Dad smiled behind me. He had very straight, very white teeth—exactly what you’d expect from his Teutonic heritage and years of aggressive dentistry—and Laleh smiled, because she was Laleh, and Laleh was always smiling.

But Mom just pursed her lips, which is as close as she came to smiling unless you surprised her.

I tried to smile too, but my face felt weird and rubbery, and it came out as a half smile, half-constipated look.

Dayi Jamsheed snapped a few pictures of us, and I thought we were done.

I was wrong.

Everyone needed pictures: with their own family units, with Mamou and Babou, with me, Laleh, Mom, and Dad. I kept getting pulled into different photos, with different arms over my shoulders or around my waist every few minutes. My family was everywhere.

And even though I hated getting shuffled around and grabbed by my love handles, my rubbery constipated face did relax into a smile.

I had never been surrounded by my family before. Not really.

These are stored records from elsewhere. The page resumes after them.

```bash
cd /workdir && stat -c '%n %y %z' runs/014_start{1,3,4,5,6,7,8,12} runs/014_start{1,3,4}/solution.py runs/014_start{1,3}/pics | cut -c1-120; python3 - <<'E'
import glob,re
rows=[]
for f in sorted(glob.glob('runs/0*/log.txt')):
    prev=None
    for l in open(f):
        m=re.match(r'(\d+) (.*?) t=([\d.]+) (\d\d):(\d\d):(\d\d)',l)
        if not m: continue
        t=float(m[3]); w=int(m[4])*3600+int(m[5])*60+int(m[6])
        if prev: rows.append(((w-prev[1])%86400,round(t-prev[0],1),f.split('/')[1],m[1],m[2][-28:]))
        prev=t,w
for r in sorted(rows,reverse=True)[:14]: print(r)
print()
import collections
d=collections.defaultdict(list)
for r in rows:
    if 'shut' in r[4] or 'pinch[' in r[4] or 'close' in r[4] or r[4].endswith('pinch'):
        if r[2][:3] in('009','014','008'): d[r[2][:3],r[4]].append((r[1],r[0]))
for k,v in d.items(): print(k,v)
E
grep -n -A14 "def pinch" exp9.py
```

When Dayi Jamsheed started herding us together into a big group photo, my eyes started burning. I couldn’t help it.

I loved them.

I loved how their eyelashes were long and dark and distinct, just like mine. And how their noses curved around a little bump in the middle, just like mine. And how their hair cow-licked in three separate places, just like mine.

“Darius? You okay?” Dad said. He’d gotten squeezed into the very back, with me, since we were taller than everyone else.

“Um. Yeah,” I clucked.

Dad put his hand on my back and gave me a little wiggle.

“You’re so lucky to have this big family.”

I was lucky.

That well inside me was ready to burst.

Mamou turned around—she and Babou were seated in the very front, the binary suns of the Bahrami family solar system—and she smiled at me.

For the first time in Bahrami family history, she had all her grandchildren in one place.

I loved my grandmother’s smile more than anything.

Dayi Jamsheed handed his camera—a big SLR—off to Sohrab, while Sohrab’s mom pointed someone’s iPhone at us. She had another two tucked under her arms, and one held between her chin and her chest.

It was deeply redundant.

“Yek. Doh. Seh,” Sohrab said. He studied the picture for a second. “Good!”

Babou stood and said something to Mamou. Whatever it was must have been bad: The room went silent, like the house had experienced an explosive decompression.

Maybe we had.

And then Babou started shouting.

It was incoherent and garbled and venomous.

Sohrab’s mom’s eyebrows formed perfect arches above her eyes, threatening to disappear into her hair, as my grandfather screamed at my grandmother for no reason I could understand.

Sohrab studied the floor and fiddled with the camera in his hands.

Mom’s face had turned chalky.

But Mamou was the worst.

She was still smiling, but it didn’t reach her eyes anymore.

At last, Babou stormed off toward his room.

No one said anything. We were all waiting for the atmospheric pressure to return to normal. As Mamou stood, I leaned in and tried to hug her, but it ended up as an awkward half hug. Mamou shifted and wrapped her arms around me. Her face was wet against my shoulder.